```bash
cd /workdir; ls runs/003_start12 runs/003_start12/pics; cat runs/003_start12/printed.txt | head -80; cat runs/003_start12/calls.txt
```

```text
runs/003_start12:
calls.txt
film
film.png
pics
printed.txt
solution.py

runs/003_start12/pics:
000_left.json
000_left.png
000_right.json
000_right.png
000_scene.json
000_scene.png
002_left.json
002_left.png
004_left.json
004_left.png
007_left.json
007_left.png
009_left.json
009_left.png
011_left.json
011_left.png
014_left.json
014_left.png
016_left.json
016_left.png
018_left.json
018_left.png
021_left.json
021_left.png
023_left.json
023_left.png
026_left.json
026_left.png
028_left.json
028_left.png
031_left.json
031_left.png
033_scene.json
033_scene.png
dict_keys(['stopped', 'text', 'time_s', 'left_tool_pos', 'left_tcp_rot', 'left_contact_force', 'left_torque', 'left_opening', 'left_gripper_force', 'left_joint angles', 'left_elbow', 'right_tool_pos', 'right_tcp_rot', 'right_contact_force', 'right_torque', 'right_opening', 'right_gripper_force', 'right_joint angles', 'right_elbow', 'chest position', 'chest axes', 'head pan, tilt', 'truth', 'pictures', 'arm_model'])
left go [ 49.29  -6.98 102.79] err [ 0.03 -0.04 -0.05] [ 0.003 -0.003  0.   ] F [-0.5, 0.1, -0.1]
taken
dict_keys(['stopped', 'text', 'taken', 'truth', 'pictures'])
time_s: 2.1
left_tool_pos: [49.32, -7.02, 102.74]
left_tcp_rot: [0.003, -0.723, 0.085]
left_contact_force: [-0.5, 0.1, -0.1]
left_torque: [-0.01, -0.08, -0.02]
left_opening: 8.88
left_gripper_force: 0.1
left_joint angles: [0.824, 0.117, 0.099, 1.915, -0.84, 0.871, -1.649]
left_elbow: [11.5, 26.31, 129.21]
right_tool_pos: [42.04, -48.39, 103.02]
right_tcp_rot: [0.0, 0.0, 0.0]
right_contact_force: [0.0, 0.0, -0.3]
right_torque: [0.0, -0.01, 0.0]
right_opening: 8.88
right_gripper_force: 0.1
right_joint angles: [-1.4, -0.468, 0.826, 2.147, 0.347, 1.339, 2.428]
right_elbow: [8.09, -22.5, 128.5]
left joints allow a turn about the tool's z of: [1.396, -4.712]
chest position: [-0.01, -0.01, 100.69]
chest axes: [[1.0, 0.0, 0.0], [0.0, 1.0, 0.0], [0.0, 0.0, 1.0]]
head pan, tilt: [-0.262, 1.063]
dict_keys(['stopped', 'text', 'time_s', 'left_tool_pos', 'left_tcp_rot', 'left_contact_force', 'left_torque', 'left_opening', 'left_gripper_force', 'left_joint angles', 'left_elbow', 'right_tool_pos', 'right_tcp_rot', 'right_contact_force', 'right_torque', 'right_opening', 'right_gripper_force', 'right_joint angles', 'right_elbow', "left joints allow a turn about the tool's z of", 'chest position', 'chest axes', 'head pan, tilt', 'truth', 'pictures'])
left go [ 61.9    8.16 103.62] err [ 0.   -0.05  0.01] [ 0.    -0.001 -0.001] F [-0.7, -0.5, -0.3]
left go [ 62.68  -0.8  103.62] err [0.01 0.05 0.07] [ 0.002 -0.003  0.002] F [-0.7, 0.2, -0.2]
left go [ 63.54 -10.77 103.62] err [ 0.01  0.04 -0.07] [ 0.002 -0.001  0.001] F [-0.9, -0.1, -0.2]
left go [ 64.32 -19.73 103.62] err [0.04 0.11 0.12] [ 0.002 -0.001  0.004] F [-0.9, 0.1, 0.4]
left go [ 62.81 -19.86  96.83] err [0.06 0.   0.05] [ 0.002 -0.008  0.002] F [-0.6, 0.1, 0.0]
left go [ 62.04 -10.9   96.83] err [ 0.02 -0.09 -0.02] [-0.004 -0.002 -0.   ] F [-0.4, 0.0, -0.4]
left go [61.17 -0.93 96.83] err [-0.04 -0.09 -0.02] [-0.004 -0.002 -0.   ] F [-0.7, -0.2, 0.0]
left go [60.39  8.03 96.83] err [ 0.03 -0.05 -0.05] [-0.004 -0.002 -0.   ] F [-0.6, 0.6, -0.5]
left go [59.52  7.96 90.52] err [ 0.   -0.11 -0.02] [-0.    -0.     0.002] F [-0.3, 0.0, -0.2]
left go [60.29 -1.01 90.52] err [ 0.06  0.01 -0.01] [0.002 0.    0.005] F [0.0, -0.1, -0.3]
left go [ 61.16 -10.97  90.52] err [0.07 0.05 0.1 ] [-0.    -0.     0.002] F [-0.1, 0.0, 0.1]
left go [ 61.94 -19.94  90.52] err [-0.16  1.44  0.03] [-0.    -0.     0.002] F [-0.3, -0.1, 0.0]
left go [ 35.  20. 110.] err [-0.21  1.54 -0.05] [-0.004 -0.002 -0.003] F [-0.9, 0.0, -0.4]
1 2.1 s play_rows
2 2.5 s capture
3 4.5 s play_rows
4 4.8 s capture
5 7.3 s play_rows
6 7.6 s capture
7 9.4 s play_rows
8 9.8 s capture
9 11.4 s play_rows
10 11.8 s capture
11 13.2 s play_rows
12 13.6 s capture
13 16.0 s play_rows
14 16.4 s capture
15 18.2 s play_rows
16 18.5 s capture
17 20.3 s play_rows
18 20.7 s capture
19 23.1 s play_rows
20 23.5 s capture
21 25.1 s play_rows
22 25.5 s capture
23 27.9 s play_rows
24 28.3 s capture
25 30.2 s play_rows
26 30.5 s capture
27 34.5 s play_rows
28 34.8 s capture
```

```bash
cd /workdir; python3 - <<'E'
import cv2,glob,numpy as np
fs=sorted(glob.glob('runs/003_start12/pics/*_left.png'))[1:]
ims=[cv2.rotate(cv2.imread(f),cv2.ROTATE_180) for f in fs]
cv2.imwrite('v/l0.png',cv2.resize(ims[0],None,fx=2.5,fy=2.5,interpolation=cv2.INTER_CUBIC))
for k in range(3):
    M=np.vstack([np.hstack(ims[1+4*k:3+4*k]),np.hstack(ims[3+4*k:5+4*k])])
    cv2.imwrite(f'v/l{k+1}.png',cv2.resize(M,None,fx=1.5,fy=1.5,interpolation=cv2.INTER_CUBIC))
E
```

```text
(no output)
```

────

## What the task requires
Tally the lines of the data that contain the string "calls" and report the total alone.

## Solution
2